I remember I got a couple of calls from Cisco and other third-party vendors, but I didn't want to just play it safe at that point. It would have been easy for me to jump from one vendor to another. You're still sitting in the back -- nobody looks at you, nobody knows who you are. I didn't want that anymore; I wanted to go out and see exactly what I was doing and how it was making a difference. I thought if I could see what issues the users are going through, I could probably manipulate or change my design based on that, and it would make me a better network engineer in the end.
And has that been your experience as an enterprise network engineer at Suffolk? Do you feel like you've grown?
Puri: Yes, oh, tremendously. I have touched fields I did not imagine touching, and I have owned fields I did not imagine owning. I have an amazing manager; I have amazing folks around me, and that just pushes you to learn more.
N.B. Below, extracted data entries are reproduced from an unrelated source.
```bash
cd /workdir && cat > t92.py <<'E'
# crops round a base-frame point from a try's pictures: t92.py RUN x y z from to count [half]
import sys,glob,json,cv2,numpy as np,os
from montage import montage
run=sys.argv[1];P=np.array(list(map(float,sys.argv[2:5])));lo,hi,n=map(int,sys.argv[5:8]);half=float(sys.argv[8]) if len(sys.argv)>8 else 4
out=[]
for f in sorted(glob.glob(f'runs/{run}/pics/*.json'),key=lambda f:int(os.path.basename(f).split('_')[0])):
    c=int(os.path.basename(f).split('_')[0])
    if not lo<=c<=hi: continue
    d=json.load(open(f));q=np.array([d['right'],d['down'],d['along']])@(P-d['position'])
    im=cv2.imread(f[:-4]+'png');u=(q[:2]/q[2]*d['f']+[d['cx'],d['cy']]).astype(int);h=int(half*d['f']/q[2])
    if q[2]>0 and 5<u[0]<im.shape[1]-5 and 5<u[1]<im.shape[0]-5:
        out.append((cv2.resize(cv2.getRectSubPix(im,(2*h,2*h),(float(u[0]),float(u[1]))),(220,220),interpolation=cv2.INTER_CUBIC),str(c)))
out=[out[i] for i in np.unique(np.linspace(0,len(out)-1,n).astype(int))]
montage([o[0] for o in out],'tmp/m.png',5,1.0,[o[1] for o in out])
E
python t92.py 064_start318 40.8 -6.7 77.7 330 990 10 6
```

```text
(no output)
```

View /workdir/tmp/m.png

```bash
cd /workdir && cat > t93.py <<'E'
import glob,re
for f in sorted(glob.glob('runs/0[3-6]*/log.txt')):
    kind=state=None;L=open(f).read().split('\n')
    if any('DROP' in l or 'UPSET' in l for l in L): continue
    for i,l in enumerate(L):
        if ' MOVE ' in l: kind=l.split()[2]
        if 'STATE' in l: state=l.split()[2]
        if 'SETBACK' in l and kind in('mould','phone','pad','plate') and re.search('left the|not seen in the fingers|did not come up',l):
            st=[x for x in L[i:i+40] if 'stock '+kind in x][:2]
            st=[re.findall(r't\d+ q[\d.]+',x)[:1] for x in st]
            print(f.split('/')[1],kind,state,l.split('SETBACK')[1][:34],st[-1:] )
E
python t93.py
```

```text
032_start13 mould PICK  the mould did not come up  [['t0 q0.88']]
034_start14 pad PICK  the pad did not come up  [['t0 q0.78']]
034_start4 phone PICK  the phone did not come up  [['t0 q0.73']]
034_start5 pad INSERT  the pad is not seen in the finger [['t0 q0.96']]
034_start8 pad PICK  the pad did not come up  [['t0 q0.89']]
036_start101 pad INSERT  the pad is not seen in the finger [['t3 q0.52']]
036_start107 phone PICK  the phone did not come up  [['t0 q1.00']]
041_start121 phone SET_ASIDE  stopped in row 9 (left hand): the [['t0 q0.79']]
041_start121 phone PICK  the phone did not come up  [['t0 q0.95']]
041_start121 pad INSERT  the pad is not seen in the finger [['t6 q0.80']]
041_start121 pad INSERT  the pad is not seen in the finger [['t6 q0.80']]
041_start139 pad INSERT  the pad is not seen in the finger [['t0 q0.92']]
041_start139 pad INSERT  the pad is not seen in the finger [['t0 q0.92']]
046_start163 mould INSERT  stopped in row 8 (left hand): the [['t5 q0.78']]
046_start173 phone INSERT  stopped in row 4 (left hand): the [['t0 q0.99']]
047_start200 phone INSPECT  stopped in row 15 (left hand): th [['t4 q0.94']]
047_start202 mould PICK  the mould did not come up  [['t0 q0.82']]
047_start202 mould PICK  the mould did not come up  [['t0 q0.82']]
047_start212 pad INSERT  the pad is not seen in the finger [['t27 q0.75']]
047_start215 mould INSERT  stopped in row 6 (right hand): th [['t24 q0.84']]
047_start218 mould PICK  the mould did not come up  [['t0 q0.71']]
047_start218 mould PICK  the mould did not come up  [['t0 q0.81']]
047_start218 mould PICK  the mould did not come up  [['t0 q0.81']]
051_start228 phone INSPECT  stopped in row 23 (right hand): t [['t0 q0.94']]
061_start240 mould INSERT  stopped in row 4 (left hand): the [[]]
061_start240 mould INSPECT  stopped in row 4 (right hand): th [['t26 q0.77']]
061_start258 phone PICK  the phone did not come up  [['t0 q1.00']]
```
I think I have more responsibilities over here, as opposed to what I was doing in consulting. It's just very different.
Tell me about a project you've worked on since transitioning to your position as an enterprise network engineer.
Puri: Shortly after I first came to Suffolk, we rearchitected the entire core network. My manager and I say, 'You actually take out the bones of the body. You fix the bones of the body, you put the bones back and you make sure the body still walks.' So, that is basically what we did over a weekend. I think that was my biggest project and one of the projects I'm most proud of at this point.
What was the impetus for that project?
Puri: Suffolk as a company had expanded quite a bit over the previous couple of years. Once I came in with my current team, we sat down and said, 'Okay, the number of people we have on board and the number of projects we have are growing like crazy. This is what we're going to look like 10 years down the line, and this is what we need to fix today to make sure we get there.'
We had to make sure that we had security and redundancy, so that in case something goes wrong, we're not down in the water. We still have the ability to go onto the internet and access our resources at job sites and construction sites. That is extremely important.
What advice would you give a design consultant who would also like to transition to an enterprise network engineer role?
Puri: Take risks and don't be afraid. It's not an easy thing to do, but it's very, very rewarding. There's a lot more work involved. There are going be some sleepless nights, but I think the biggest thing is just take that risk. It pays off at the end.
And what advice would you give to someone just beginning their networking career?
Puri: You need to study. You need to put in those long days and long nights. Go that extra mile with every project that you do, because a project is not just something to put on your resume -- you can learn so much from it. Ask questions. People love to answer them. Engineers especially, we love to teach, we love to show other people that we know this and we know that, so ask questions. However stupid you think you look, it doesn't matter. You will always come out better at the end.
Also, when you first get into the field, certifications are a very, very big deal. I remember I got my internship based on the fact that I had a Cisco Certified Networking Associate certification. They told me later, 'One of the reasons we chose your resume was because you had a CCNA over the other applicants.' So that is definitely something I recommend to newcomers.